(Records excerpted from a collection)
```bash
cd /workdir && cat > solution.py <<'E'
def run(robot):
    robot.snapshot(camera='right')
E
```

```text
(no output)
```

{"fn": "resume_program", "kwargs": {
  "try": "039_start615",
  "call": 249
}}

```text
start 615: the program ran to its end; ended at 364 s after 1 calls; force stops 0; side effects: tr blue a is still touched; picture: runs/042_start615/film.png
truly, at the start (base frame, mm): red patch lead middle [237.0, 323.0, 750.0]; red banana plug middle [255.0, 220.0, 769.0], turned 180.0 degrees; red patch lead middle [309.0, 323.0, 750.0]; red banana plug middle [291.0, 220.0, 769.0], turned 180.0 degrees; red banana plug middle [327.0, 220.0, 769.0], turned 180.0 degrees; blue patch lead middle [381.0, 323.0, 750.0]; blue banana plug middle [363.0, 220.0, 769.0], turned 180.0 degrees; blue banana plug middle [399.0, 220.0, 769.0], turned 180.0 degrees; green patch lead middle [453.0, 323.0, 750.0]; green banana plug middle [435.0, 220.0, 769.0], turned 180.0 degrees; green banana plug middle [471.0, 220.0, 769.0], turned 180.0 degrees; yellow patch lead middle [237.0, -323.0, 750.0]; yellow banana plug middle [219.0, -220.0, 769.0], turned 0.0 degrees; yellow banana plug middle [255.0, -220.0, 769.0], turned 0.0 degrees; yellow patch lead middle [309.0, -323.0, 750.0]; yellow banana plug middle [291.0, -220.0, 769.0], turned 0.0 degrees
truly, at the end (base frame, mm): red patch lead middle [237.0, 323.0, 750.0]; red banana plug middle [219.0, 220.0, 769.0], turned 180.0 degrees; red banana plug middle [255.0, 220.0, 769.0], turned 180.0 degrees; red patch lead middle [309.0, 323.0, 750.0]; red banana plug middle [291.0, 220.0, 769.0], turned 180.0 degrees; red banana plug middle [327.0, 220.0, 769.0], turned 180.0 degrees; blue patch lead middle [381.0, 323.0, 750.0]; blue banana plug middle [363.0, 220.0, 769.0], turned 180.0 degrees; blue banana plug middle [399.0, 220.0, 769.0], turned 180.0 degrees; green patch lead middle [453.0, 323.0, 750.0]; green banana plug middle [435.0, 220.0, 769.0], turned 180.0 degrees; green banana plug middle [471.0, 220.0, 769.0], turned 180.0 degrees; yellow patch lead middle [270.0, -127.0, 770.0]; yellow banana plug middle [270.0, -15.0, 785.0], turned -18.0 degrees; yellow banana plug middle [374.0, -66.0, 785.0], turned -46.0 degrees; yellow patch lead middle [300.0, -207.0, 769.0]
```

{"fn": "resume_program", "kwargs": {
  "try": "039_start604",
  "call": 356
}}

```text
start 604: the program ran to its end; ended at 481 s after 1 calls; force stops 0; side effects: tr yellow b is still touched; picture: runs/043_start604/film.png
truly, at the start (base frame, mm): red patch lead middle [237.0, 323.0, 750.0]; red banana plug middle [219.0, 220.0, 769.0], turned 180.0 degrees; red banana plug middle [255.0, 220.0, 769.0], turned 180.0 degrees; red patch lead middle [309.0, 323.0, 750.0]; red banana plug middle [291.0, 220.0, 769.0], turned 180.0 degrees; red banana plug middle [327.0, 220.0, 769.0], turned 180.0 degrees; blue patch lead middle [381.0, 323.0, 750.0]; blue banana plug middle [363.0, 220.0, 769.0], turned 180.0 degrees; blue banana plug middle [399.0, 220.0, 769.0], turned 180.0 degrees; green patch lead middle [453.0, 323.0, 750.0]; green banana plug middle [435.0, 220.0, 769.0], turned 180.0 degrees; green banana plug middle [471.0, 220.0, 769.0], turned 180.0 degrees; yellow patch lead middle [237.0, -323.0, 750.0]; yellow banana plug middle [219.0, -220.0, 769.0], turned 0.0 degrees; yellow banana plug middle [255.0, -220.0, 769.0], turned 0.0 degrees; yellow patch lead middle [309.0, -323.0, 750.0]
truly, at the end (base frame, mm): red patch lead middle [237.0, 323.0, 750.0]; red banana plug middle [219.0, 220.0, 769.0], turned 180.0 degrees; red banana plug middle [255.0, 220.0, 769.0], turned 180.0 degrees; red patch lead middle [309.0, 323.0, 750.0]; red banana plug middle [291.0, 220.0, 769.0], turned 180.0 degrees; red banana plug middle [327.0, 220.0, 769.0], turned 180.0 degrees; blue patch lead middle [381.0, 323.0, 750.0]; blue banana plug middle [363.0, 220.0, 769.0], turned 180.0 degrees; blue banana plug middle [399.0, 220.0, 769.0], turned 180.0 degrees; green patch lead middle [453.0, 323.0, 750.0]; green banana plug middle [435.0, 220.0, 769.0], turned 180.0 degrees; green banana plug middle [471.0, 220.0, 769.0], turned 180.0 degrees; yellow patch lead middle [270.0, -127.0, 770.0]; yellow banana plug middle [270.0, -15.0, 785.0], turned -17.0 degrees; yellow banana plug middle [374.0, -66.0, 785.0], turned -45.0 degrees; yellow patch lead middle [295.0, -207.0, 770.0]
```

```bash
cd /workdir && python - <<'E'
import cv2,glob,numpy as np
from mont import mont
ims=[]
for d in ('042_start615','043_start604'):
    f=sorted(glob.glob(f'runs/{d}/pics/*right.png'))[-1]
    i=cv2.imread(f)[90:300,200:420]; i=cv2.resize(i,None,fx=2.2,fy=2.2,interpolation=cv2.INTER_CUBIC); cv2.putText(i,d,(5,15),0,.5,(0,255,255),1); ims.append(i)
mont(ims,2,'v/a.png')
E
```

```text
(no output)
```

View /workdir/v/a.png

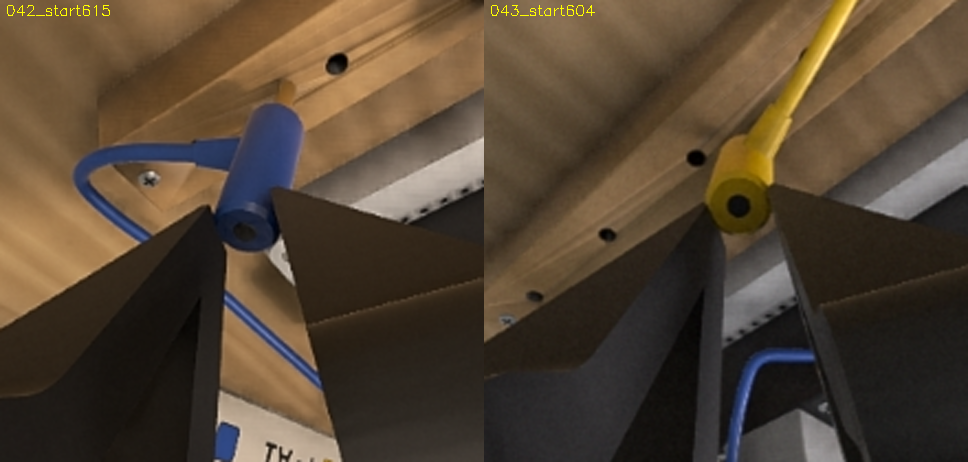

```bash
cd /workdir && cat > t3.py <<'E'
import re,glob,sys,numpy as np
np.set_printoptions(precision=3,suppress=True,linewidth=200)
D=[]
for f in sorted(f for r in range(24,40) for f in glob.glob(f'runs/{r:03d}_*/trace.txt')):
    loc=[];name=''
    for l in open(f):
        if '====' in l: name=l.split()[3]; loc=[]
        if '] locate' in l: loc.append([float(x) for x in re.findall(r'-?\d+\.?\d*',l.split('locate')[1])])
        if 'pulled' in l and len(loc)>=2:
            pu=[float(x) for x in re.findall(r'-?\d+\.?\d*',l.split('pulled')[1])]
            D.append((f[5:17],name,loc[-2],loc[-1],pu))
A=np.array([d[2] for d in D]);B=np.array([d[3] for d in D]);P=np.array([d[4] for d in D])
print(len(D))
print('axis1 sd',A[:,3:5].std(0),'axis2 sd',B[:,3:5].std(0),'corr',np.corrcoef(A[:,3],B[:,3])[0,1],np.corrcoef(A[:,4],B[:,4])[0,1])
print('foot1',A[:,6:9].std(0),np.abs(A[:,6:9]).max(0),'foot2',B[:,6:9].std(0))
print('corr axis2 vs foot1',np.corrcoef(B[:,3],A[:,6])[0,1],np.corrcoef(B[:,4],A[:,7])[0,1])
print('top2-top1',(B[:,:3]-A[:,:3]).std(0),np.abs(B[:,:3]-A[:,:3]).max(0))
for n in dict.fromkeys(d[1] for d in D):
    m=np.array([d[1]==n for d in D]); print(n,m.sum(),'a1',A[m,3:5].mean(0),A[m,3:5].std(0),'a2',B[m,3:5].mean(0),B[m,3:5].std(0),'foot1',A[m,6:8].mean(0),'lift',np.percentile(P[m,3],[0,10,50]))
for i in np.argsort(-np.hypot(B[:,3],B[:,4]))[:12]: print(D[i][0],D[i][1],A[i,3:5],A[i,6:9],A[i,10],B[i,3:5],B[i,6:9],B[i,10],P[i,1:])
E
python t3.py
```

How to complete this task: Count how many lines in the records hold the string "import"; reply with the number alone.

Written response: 3